Larry Brooks

Larry Brooks

NHL

NHL team interested in Evander Kane trade after COVID suspension is up

There is credible chatter reaching Slap Shots that an Eastern Conference team has shown considerable interest in dealing for Evander Kane, the Sharks winger who on Nov. 30 is due to come off his 21-game suspension for violating NHL/NHLPA COVID-19 protocols, and no, it’s not the Rangers.

Kane, who has faced myriad personal issues throughout his career, was suspended for “an established violation of, and lack of compliance with, the NHL/NHLPA COVID-19 protocol” after being investigated by the league for falsifying his vaccination status. That is not some benign error or oversight. Kane’s current vaccination status is unknown. Of course, Kane apologized for his “mistake.”

The 30-year-old Kane, whose contract, at a $7 million average annual value, runs through 2024-25, led the Sharks with both 22 goals and 49 points last season while alienating multiple teammates. That has been standard operating procedure throughout his career for the winger. He is enmeshed in a poisonous relationship with his estranged wife, Anna Kane, who in September accused him of sexual assault and domestic violence. Both parties have been granted domestic violence restraining orders against one another.

The Sharks are believed willing to pick up half of the cap hit and money on the contract in order to move the winger, who would, from a talent standpoint, fit into just about any team’s top six. But good luck to the guys in his new room.

Sharks
Evander Kane AP

And good luck on a PR basis to the club that might take the risk and acquire him. Who wouldn’t want to buy their kids the authentic jersey of a guy who was inauthentic about his vaccination status?

Forget about an outbreak over here, what happens if multiple NHL players test positive for COVID-19 at the Beijing Games and are forced to quarantine both in China and then upon their return to North America while the NHL season resumes?

But is this really the year for it?


Cammi Granato, Hockey Hall of Fame player, equal-rights and union activist, and scout for the Kraken, was last week named to the 18-person Hockey Hall of Fame selection committee, and it strikes me that she is compiling one of the great hockey careers and résumés of all time.


So Alex Ovechkin, up to 18 goals in 21 games following Friday’s hat trick and at 748 overall and counting — tick, tick, tick on Wayne Gretzky’s 894 — is kind of the real eighth wonder of the world, isn’t he?

Capitals
Alex Ovechkin USA TODAY Sports

From Page Six: Which retired player, honored by his former team in a pregame ceremony, angrily accosted a member of the club’s upper management because a friend of his had been a healthy scratch for the match and was thus unavailable to pose with him in uniform during the pregame festivities?


You think the idea of putting a TV reporter between the benches was a recent revolutionary development?

Well, in Game 4 of the 1974 semifinals when a drive by the Rangers’ Dale Rolfe struck Barry Ashbee in the right eye and thus ended the Philadelphia defenseman’s career, TV reporter Brian McFarlane not only went onto the ice (!) while Ashbee was being attended to and put on a stretcher, he actually got a comment from lineman Matt Pavelich about what had happened.

Imagine the league allowing that now.


And, thanks again, YouTube, I didn’t realize until last week, when I caught the Islanders’ clinching Game 5 of the 1980 quarterfinals against Boston, that Mike Bossy had used his left hand while going through the handshake line after missing the first three games of that series and the final two of the preliminary round against Los Angeles with what I will go out on a limb and say was a right-hand injury.

No wonder No. 22 could only score nine goals in 14 games after rejoining the lineup.


Let’s check into the wild and wacky remnants of the fondly remembered Canadian division.

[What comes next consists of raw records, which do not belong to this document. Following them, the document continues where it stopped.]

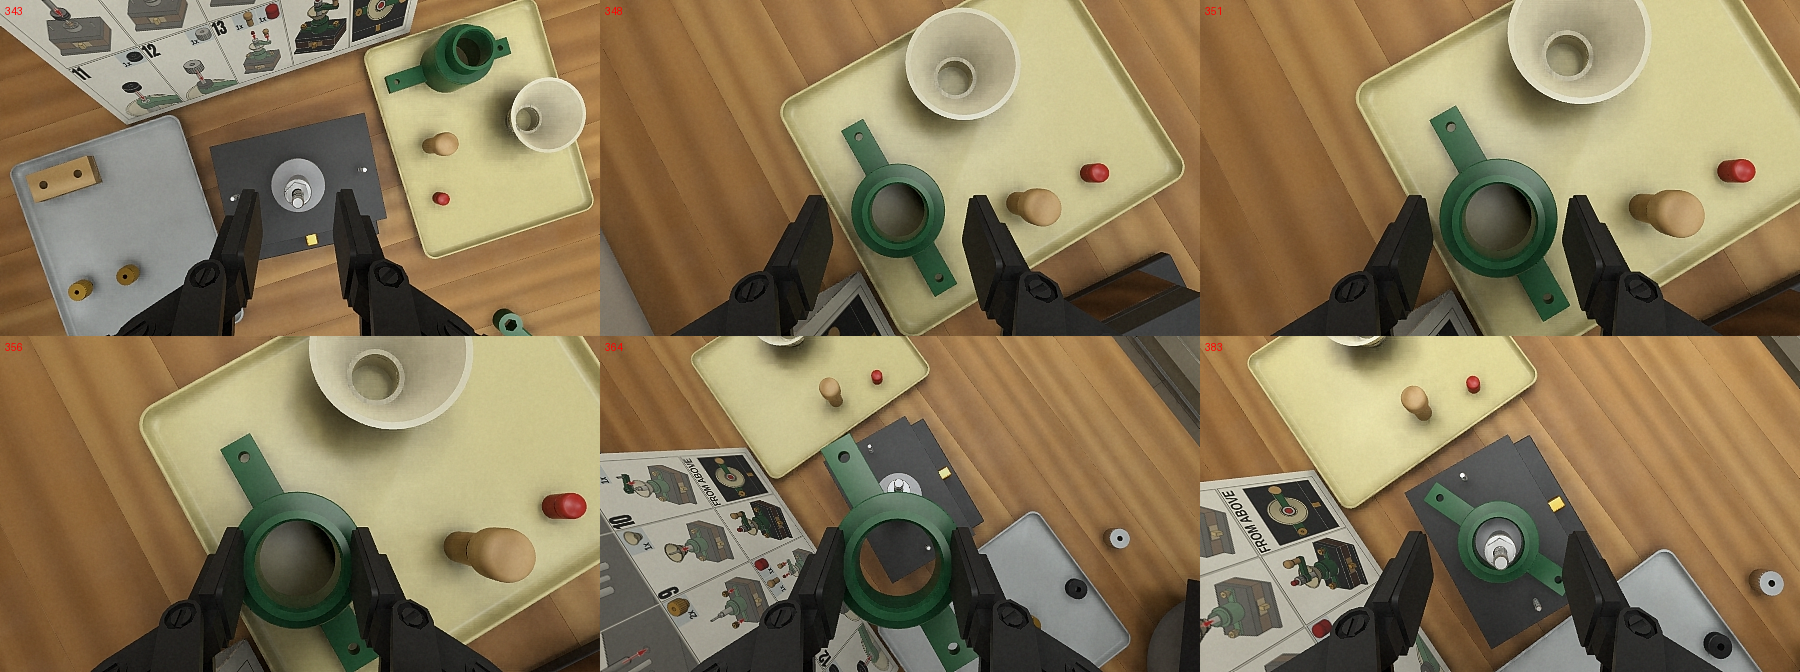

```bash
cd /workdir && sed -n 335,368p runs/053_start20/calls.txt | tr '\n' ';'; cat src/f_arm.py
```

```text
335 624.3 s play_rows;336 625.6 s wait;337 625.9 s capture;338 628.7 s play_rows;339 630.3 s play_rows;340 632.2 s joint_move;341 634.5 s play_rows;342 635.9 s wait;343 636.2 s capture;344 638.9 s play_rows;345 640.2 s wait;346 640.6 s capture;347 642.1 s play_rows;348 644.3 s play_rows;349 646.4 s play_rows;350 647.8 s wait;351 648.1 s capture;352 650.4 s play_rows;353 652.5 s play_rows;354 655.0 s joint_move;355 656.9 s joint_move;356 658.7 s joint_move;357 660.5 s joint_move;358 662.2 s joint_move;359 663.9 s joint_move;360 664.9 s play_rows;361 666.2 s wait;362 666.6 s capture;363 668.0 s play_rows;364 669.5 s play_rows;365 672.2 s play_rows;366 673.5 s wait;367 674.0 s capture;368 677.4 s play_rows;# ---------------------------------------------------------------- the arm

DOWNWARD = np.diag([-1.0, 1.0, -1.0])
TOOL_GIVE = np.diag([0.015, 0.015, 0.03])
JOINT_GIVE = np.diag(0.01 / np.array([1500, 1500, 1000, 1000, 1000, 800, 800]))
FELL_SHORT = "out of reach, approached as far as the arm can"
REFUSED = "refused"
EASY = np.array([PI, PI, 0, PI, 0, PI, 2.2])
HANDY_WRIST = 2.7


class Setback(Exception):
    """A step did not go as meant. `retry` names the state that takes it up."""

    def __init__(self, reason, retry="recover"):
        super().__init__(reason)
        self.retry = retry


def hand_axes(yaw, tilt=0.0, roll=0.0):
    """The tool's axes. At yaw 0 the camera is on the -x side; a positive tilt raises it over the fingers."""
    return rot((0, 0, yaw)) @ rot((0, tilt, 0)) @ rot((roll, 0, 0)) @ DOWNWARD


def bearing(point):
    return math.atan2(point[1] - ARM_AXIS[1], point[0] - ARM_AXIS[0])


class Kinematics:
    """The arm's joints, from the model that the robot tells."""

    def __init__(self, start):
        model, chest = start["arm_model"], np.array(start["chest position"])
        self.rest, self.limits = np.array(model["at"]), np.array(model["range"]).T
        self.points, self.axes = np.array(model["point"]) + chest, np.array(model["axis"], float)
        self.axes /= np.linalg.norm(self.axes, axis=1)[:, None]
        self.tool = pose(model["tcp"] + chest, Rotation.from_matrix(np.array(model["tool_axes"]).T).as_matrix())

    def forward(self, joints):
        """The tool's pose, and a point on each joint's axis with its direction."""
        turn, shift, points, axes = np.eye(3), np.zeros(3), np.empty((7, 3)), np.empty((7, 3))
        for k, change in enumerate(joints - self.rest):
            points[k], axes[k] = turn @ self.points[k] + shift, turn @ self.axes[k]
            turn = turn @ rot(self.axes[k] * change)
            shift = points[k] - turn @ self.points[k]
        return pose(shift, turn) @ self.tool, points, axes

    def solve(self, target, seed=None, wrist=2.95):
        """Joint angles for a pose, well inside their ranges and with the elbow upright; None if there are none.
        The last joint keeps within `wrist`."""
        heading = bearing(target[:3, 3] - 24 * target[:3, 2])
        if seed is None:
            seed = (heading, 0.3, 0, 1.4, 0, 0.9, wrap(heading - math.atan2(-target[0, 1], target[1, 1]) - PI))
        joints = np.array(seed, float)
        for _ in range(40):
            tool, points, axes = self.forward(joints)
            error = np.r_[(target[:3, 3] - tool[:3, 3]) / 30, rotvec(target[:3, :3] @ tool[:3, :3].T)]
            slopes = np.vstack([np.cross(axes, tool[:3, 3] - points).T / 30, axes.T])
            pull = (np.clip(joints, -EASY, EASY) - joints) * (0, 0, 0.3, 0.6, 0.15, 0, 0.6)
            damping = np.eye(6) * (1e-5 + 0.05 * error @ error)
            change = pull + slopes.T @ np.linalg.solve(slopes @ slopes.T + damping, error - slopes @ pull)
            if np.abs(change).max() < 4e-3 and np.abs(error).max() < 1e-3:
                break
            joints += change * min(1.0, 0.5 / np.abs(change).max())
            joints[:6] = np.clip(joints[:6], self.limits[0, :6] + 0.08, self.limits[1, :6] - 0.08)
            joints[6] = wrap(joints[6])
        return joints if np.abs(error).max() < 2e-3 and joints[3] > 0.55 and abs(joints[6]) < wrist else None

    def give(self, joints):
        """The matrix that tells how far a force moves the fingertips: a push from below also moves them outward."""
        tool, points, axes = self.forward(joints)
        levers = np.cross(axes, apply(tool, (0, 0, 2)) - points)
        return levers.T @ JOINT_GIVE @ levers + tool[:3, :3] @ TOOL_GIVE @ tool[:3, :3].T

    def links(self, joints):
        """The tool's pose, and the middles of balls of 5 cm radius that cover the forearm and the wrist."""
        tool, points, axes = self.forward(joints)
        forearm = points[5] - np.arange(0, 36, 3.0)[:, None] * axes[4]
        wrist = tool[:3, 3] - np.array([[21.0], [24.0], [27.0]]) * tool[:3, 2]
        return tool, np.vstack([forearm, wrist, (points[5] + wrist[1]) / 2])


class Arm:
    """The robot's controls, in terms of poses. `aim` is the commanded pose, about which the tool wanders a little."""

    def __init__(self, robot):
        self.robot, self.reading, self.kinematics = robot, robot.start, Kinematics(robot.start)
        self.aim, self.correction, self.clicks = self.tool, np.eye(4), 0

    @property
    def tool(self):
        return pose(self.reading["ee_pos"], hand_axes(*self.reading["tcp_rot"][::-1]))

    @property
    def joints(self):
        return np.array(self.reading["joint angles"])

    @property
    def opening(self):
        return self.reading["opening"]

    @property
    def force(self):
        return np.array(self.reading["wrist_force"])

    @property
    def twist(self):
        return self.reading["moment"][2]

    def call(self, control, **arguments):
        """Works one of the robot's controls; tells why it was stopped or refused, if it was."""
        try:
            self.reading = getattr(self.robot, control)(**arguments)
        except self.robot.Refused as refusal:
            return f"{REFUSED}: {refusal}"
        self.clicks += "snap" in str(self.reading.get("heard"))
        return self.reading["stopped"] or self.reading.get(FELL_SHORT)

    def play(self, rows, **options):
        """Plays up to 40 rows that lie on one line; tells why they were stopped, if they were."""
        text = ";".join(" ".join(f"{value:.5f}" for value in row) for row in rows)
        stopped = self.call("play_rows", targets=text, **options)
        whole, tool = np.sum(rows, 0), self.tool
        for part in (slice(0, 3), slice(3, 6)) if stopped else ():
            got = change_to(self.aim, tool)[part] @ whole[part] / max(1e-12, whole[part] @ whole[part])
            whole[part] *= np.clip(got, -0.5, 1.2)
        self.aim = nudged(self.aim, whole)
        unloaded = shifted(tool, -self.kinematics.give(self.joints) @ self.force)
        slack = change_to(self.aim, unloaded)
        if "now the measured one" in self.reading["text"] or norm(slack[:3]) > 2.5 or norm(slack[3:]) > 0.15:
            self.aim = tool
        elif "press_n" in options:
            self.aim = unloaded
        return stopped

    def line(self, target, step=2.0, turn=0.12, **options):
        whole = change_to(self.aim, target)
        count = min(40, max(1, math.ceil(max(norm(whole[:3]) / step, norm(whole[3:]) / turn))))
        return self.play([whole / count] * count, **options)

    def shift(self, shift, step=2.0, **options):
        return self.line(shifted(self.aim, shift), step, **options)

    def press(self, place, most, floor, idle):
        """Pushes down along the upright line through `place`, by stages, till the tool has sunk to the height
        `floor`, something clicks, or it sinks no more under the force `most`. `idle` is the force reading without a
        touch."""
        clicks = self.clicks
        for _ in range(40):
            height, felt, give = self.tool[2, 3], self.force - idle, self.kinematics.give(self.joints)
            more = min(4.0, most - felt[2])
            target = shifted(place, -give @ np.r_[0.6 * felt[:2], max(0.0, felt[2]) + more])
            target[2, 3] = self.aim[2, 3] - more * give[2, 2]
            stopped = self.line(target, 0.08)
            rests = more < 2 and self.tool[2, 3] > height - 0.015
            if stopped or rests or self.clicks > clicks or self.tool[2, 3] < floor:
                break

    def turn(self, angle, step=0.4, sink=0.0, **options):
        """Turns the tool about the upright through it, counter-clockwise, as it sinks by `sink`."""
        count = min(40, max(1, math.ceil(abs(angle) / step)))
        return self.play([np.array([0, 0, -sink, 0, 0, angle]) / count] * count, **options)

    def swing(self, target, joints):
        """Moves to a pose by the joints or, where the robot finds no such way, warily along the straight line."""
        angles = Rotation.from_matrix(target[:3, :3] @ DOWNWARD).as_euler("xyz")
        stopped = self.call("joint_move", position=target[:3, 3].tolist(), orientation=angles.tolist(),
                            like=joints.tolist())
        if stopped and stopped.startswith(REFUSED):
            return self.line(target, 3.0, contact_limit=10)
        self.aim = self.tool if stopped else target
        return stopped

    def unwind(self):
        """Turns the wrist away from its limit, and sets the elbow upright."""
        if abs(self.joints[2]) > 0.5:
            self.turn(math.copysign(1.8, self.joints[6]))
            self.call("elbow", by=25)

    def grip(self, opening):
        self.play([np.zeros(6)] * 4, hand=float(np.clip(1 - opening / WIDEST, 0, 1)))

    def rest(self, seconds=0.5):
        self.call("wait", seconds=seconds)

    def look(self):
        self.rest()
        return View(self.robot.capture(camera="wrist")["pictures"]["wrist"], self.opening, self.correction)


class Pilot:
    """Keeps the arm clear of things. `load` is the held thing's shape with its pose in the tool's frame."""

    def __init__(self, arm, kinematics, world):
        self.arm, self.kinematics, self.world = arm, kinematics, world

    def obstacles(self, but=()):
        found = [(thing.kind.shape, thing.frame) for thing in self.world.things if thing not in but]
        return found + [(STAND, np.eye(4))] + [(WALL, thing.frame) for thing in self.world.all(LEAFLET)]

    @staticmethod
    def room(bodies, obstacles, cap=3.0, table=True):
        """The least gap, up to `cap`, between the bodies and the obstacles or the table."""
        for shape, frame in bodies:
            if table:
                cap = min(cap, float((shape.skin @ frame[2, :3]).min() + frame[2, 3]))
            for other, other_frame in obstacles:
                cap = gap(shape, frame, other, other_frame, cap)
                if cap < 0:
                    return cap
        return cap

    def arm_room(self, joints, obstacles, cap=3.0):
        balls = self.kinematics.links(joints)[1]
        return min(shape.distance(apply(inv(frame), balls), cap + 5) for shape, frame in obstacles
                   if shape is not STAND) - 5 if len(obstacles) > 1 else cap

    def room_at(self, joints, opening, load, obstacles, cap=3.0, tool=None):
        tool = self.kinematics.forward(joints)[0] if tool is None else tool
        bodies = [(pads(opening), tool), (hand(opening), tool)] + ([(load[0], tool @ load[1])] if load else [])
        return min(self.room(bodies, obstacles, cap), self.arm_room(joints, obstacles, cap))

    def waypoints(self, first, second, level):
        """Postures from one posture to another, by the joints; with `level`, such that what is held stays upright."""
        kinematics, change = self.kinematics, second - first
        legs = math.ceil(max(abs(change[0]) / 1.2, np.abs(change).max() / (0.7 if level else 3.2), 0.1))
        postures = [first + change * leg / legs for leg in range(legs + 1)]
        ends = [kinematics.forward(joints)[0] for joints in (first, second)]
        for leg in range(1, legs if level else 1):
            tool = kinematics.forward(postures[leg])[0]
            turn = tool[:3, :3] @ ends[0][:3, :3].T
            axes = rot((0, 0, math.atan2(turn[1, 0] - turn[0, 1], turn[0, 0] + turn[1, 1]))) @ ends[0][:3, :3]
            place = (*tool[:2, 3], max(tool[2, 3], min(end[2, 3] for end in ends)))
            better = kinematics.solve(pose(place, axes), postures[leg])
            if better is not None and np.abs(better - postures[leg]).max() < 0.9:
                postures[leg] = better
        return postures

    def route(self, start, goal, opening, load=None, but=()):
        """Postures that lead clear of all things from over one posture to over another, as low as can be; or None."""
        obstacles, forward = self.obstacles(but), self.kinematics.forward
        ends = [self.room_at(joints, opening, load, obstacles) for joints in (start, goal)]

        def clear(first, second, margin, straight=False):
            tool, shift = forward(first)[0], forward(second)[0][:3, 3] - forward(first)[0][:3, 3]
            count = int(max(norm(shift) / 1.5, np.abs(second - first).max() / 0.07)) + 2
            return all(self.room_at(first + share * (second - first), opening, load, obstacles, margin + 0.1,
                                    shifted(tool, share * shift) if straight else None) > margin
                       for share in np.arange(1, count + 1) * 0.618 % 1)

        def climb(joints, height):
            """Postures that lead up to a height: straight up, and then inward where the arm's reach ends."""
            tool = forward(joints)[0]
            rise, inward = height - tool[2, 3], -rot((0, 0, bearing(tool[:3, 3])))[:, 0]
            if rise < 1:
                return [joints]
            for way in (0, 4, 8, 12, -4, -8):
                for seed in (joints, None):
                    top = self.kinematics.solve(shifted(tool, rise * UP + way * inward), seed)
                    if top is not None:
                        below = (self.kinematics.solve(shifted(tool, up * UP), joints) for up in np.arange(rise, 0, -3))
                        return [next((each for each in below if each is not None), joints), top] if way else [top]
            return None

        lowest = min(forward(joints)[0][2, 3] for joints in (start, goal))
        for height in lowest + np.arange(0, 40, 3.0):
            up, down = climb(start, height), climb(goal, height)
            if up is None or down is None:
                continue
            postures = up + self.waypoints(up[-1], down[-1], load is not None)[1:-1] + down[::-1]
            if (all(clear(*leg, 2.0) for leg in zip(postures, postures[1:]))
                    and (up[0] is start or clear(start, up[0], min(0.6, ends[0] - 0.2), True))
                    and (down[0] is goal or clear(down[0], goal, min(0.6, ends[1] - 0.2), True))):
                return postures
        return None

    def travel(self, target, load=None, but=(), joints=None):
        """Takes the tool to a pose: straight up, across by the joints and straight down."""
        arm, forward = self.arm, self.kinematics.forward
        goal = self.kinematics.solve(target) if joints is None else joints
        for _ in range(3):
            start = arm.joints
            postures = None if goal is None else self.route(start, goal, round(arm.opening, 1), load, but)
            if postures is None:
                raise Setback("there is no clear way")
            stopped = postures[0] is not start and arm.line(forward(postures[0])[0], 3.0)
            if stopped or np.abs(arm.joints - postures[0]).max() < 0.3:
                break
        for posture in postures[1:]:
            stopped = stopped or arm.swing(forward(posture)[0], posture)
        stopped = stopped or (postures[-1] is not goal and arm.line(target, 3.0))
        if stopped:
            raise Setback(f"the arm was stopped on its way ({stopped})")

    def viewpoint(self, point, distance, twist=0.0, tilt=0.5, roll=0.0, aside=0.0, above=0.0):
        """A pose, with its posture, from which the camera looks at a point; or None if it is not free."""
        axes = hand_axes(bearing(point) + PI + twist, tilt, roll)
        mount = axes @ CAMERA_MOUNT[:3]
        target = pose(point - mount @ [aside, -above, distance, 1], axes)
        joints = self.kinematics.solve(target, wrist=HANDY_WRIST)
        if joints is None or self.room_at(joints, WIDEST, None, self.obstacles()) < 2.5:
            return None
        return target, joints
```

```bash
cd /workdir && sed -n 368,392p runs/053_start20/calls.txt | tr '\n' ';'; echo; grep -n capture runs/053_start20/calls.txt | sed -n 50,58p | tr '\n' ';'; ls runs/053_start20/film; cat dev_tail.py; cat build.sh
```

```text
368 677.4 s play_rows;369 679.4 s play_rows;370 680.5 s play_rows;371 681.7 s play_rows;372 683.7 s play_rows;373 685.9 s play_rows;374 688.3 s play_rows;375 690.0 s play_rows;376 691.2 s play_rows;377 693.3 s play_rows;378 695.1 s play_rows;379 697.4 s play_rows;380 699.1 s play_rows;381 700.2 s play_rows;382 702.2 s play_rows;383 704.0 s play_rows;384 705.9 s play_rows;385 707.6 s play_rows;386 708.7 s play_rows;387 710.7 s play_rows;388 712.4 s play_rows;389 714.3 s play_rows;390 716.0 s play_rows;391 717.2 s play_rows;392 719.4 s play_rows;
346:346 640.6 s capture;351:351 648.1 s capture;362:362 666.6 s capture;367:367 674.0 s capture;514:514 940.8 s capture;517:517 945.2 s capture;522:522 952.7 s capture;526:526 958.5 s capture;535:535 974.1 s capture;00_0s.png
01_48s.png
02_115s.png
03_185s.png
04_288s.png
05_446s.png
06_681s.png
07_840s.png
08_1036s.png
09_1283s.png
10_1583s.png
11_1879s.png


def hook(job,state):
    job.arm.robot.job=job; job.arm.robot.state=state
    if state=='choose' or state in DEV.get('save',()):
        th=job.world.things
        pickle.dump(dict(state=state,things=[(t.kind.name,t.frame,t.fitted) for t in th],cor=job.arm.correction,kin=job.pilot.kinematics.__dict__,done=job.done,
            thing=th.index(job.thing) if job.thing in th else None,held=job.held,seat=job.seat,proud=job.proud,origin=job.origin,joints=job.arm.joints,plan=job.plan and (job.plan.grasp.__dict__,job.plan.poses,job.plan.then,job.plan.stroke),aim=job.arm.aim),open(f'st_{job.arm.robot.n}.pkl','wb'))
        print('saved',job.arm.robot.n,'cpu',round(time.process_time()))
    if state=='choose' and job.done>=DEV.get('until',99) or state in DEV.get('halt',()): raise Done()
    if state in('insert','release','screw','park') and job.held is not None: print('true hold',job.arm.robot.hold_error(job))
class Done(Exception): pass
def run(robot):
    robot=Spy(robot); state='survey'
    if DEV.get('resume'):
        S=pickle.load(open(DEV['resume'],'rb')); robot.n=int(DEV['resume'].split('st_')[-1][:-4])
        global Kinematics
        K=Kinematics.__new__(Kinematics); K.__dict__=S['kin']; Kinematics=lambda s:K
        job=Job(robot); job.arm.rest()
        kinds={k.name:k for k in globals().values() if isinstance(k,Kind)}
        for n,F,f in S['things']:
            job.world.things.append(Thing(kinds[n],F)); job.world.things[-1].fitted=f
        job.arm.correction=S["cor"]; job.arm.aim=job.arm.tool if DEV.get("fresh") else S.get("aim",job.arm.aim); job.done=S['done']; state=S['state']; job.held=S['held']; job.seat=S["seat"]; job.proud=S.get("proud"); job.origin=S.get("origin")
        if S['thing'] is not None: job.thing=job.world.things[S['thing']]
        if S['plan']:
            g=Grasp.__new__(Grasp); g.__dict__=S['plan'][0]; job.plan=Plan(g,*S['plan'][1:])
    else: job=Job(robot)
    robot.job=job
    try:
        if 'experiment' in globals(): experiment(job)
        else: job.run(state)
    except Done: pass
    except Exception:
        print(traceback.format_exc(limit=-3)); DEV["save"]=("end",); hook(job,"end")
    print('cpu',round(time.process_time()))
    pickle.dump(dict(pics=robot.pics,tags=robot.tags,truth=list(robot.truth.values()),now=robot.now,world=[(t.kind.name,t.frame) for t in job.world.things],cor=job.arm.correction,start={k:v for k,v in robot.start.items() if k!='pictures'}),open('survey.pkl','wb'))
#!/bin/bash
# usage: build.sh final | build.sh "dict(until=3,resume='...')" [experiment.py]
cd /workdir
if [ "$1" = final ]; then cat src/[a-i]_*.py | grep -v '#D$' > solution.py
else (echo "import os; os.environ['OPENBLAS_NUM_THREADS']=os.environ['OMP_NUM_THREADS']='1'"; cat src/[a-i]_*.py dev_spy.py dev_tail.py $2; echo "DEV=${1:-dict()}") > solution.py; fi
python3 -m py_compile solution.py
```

Surely not wishing ill will on anyone during the holiday season, but Elias Pettersson is without a five-on-five goal through the first 21 games of the season, the Canucks have six victories, are in 28th place overall and both general manager Jim Benning and head coach Travis Green still have their jobs?

You’re a better person than I if you can figure out just what the Canadiens are doing riding it out with lame-duck general manager Marc Bergevin in place.

The Habs, who through no fault of their own have played without Carey Price and Shea Weber for the duration and through much fault of their own are 30th overall, at 5-15-2, heading into Saturday, and the man without a contract beyond this season has the responsibility to look after the future?


Pretty bush-league look Wednesday night in New Jersey when the Devils’ match against Minnesota was delayed for about a half-hour because the Wild’s bus got caught in a massive Thanksgiving Eve traffic jam because of an accident at the Holland Tunnel while trying to make it from Manhattan to Newark.

Apparently the Wild management did not realize that there are actual hotels and everything in New Jersey, even though their GM, Billy Guerin, spent many a night confined to a hotel room in Teaneck during the playoffs through his five-plus years as a Devil. Or maybe he blocked that out of his mind.

That Henrik Lundqvist guy, he has sure disappeared since retiring, hasn’t he?


Finally, don’t look now, but what in the world are Bill Mikkelson and Neil Nicholson doing lining up as a defense pair for the Islanders?